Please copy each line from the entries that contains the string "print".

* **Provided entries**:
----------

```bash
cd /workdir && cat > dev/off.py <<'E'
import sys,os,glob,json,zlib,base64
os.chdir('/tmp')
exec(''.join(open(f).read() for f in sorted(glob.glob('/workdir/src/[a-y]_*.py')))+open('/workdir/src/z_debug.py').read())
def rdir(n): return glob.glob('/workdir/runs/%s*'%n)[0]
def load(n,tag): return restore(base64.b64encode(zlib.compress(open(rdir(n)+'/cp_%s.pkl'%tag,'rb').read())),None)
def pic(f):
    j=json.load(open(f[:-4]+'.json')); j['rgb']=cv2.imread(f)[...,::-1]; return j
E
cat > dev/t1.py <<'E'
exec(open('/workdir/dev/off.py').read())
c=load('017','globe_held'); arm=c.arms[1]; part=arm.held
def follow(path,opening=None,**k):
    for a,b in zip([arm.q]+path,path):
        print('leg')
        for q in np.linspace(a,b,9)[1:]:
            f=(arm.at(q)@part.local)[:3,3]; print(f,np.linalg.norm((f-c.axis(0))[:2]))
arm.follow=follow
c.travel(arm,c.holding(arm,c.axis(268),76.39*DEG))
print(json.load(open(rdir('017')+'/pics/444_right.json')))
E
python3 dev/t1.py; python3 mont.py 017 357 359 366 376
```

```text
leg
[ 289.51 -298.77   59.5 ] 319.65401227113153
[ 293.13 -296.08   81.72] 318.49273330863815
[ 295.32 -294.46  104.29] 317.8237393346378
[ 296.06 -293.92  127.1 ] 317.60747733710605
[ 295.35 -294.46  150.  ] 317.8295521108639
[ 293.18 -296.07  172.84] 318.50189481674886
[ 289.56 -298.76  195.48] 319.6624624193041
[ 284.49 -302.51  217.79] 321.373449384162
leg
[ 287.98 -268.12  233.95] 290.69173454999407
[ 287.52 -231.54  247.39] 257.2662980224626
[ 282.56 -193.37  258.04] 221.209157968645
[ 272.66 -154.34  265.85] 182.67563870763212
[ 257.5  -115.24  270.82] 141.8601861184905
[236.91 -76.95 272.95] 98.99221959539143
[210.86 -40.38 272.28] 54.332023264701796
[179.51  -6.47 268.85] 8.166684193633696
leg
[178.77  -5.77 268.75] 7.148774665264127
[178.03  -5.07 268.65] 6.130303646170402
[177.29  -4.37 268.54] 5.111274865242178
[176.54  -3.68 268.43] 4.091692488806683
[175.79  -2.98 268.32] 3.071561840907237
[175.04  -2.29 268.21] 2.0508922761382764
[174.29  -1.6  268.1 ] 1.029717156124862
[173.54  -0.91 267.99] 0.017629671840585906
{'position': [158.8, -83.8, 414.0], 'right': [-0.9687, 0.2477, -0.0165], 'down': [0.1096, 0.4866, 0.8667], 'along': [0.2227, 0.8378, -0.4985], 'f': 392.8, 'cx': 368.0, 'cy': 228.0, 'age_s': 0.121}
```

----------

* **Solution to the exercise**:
        print('leg')
            f=(arm.at(q)@part.local)[:3,3]; print(f,np.linalg.norm((f-c.axis(0))[:2]))
print(json.load(open(rdir('017')+'/pics/444_right.json')))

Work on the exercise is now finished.